Asked to describe her work as a trustee, she stresses only that,
of the scores of meetings held since her appointment, “I think I
may have missed one.” (Illness or an accident may have detained
her on one occasion.)
But
the citation for the honorary degree of Doctor of Humanities she
received in 1998 states her contributions a bit more enthusiastically.
It praises her for showing a “consistent and inspiring generosity
of leadership, time, and personal resources to Moravian College.”
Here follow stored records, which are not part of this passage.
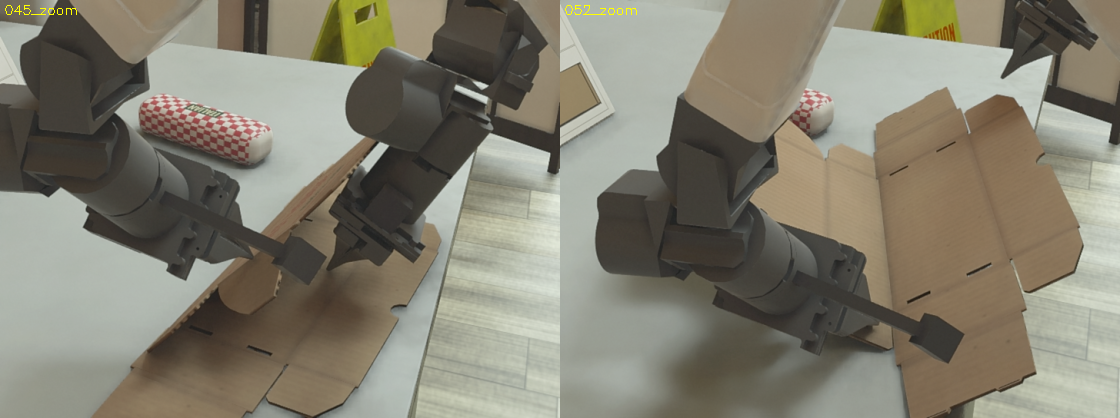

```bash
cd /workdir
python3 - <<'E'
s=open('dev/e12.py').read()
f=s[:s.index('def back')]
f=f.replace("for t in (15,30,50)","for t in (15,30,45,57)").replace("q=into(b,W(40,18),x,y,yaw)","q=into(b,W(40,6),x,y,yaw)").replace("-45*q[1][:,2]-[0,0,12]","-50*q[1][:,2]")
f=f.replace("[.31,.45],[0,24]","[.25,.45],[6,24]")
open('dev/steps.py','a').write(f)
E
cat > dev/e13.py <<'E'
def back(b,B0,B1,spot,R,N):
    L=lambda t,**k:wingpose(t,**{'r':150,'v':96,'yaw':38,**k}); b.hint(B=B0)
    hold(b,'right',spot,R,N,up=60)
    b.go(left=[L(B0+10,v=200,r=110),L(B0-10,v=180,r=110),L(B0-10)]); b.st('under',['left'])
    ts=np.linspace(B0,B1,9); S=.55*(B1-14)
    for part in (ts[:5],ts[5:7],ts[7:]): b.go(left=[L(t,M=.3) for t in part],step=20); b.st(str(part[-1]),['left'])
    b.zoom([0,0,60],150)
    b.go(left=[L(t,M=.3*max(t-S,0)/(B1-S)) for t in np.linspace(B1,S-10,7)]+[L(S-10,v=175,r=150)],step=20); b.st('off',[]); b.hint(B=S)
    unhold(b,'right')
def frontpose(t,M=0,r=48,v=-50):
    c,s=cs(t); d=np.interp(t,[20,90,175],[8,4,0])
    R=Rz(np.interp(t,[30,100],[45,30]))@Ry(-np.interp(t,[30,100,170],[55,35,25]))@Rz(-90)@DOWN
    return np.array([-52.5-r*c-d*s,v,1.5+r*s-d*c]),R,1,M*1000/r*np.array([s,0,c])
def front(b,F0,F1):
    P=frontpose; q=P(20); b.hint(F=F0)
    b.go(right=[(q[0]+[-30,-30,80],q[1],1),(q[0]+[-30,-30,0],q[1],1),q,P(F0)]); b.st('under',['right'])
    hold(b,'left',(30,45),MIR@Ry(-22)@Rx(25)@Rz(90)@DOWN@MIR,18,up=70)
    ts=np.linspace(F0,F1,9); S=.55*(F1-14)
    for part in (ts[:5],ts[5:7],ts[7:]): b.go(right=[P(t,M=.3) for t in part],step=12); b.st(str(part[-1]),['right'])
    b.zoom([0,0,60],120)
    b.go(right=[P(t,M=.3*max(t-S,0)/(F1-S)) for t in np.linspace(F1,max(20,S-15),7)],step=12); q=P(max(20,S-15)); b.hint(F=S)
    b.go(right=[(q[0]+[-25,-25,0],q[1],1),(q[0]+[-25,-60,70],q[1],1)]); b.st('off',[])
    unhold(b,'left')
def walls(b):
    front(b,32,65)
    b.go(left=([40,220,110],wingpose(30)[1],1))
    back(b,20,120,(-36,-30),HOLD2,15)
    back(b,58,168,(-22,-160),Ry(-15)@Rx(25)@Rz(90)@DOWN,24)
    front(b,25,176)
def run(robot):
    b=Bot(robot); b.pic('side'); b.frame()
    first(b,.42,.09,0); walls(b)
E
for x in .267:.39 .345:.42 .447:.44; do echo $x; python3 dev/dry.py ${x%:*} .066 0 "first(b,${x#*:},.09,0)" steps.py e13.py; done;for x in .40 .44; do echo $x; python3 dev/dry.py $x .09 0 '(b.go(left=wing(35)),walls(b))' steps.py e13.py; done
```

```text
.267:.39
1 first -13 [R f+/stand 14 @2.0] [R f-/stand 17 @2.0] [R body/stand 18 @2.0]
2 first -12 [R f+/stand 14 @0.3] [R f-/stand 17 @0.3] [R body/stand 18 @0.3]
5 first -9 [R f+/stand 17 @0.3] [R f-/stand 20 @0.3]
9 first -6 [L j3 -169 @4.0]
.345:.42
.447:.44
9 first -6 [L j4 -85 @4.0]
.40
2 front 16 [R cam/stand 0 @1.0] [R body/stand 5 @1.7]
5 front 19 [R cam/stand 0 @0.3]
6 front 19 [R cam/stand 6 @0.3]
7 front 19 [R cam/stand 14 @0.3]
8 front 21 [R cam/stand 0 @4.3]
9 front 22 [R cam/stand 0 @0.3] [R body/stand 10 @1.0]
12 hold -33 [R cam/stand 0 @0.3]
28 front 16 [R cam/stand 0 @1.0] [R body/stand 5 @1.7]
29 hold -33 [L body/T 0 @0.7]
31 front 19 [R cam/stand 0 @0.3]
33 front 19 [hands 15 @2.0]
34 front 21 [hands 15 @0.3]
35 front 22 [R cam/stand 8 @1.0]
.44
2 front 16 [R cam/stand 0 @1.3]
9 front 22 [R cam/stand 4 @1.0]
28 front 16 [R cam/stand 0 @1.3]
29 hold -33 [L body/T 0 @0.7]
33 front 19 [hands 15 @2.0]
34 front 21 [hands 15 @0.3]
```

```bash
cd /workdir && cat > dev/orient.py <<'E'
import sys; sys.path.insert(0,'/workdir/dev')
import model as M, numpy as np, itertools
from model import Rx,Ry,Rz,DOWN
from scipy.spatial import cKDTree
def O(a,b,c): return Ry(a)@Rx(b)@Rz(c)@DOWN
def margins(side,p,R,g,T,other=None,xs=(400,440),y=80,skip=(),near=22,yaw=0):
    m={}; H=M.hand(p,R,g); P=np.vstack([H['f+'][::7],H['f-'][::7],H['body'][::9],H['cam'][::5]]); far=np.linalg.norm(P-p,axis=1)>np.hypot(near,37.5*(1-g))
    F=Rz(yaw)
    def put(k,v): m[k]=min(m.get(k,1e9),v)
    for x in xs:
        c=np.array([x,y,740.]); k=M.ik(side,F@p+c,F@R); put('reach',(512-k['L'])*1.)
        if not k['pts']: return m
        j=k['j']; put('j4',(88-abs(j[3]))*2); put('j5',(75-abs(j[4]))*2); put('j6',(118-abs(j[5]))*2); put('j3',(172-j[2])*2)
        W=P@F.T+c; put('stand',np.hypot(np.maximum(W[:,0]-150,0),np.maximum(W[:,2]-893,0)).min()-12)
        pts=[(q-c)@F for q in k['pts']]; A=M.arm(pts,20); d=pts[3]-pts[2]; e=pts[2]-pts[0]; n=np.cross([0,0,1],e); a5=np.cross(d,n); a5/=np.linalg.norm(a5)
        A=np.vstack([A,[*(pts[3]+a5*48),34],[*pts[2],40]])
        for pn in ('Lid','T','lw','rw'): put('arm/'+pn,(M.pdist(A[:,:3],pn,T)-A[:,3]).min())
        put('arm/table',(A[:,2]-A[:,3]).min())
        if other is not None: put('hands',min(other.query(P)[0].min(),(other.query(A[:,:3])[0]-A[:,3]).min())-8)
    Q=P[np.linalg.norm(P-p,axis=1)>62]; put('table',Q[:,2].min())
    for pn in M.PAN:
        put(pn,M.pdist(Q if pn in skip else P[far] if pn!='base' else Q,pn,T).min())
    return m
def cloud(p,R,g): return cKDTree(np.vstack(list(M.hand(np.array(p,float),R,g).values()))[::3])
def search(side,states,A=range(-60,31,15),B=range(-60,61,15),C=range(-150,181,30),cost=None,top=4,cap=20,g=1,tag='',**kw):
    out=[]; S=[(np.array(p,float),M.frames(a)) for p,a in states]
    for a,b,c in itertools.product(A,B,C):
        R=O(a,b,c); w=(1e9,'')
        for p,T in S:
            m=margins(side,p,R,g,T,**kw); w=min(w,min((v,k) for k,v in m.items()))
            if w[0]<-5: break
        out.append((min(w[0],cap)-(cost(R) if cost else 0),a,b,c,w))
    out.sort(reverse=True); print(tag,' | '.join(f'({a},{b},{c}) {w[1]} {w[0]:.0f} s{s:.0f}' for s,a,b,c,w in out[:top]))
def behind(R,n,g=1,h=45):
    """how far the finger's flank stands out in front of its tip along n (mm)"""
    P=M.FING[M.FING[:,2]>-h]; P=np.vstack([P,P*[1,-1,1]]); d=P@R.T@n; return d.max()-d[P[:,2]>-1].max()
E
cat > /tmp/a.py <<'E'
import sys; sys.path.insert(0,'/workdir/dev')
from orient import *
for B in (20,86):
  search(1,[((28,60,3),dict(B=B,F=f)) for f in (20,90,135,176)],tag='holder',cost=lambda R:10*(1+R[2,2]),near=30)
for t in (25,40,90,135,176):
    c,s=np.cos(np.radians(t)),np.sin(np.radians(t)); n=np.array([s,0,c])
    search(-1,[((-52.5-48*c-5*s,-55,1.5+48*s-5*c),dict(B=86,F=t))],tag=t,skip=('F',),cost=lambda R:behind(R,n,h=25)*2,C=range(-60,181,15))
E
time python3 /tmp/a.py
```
A fellow trustee, Lyn Trodahl Chynoweth ’68, agrees. Since talking
to Kitty for the first time in 1991, Lyn said, “I have experienced
her passion for the College, her passion for students, her passion
for lifelong learning, and her passion for life itself. What an
inspiration and a role model!” President Rokke describes her as
an “institution within an institution—it’s simply impossible to
imagine a fall or spring trustee meeting without her in the boardroom.
For half a century she has set the standard for steadfastness and
stewardship on the Board of Trustees—if only I had half her energy!”
Other
trustees stress that Kitty’s ability to relate to students and assess
their concerns, hopes, and reaction to changing campus activities,
curricula, and educational and administrative policy has been especially
valuable and influential in board decisions. Her skill and experience
as classroom teacher enabled her to respond effectively to later
challenges in her research labs and in the boardroom. Of her several
career roles as a classroom teacher, bacteriology lab leader, and
college trustee, Kitty says she would chose to be characterized
as a teacher.
“Even in industry,” she
explains, “I was teaching each technician the procedures to use, how to and where
to find things, and encouraging them to perform to the best of their potential, and making
suggestions or discussing possible ways to improve the way to accomplish our aims.”